SEZIONE PRIMA CIVILE

Composta dagli Ill.mi Sigg.ri Magistrati:

Dott. GENOVESE Francesco A. – Presidente –

Dott. SCOTTI Umberto L. C. G. – Consigliere –

Dott. PARISE Clotilde – rel. Consigliere –

Dott. IOFRIDA Giulia – Consigliere –

Dott. TERRUSI Francesco – Consigliere –

ha pronunciato la seguente:

ORDINANZA

sul ricorso 17419/2020 proposto da:

A.U., rappresentato e difeso dall’avvocato Manuela Guzzo, per procura speciale allegata al ricorso;

– ricorrente –

contro

Ministero dell’Interno, in persona del Ministro pro tempore, elettivamente domiciliato in Roma, Via dei Portoghesi 12, presso l’Avvocatura Generale dello Stato che lo rappresenta e difende ope legis;

– resistente –

avverso la sentenza n. 768/2019 della CORTE D’APPELLO di CALTANISSETTA, depositata il 18/12/2019;

udita la relazione della causa svolta nella Camera di consiglio del 10/12/2021 dal Cons. Dott. PARISE CLOTILDE.

FATTI DI CAUSA

1. Con sentenza n. 768/2019 pubblicata il 18-12-2019 la Corte d’appello di Caltanissetta ha respinto l’appello proposto da A.U., cittadino del Pakistan, avverso l’ordinanza del Tribunale di Caltanissetta che aveva rigettato la sua domanda avente ad oggetto in via gradata il riconoscimento dello status di rifugiato, della protezione sussidiaria e di quella umanitaria. Il richiedente riferiva di essere fuggito dal suo Paese per evitare di essere condannato alla pena di morte per omosessualità, dopo che era stata scoperta la sua relazione omosessuale con il cugino. La Corte d’appello ha ritenuto che fosse non credibile la vicenda personale narrata dal richiedente e che non ricorressero i presupposti per il riconoscimento di alcuna forma di protezione, avuto anche riguardo alla situazione generale del Pakistan, descritta con indicazione delle fonti di conoscenza.

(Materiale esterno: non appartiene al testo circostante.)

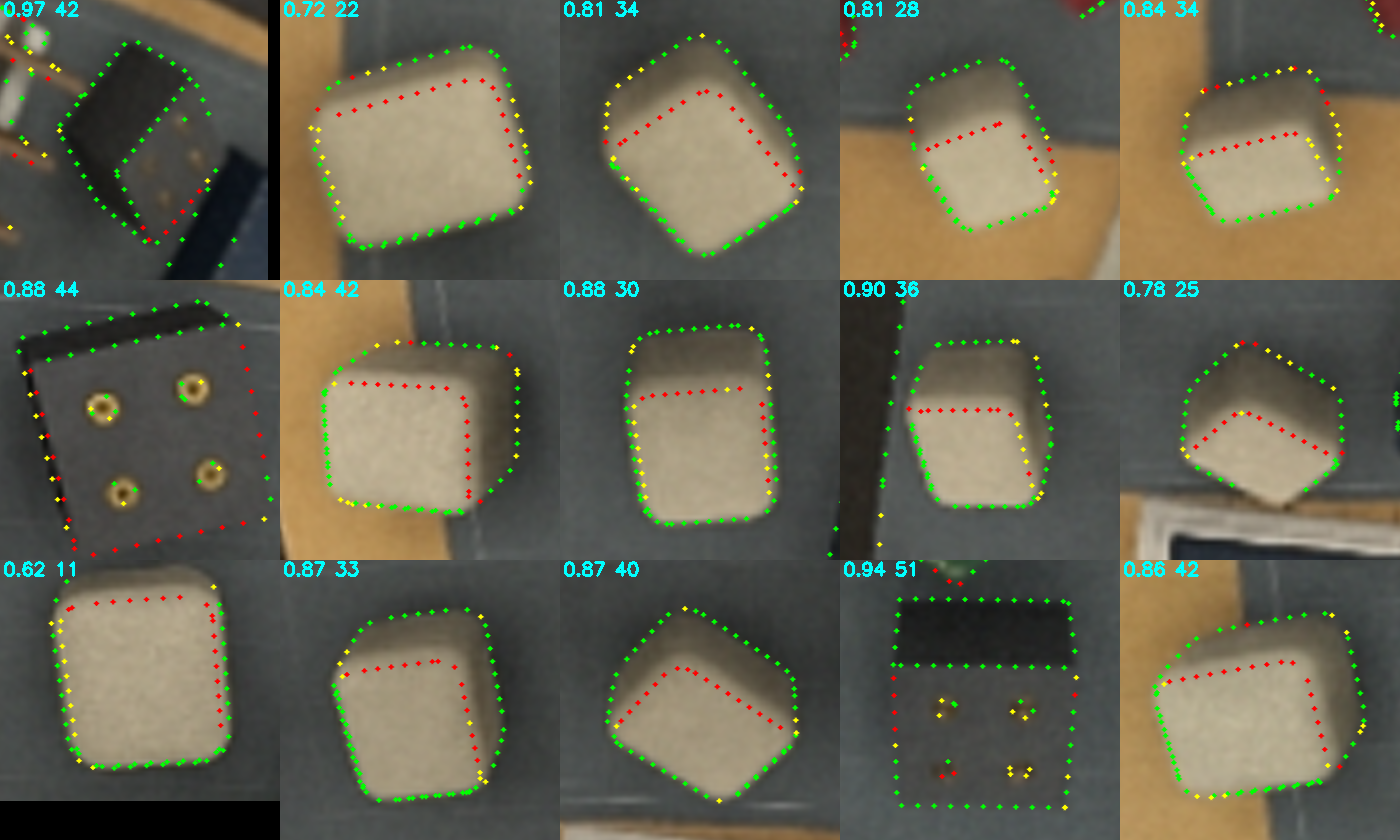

2. Avverso il suddetto provvedimento, il ricorrente propone ricorso per cassazione, affidato a tre motivi, nei confronti del Ministero dell’Interno, che si è costituito tardivamente, al solo fine dell’eventuale partecipazione all’udienza di discussione.

3. Con ordinanza interlocutoria pubblicata il 29-7-2021 la causa è stata rinviata a nuovo ruolo in attesa della decisione delle Sezioni Unite sulla questione in tema di protezione umanitaria rimessa con ordinanza di questa Corte n. 28316/2020.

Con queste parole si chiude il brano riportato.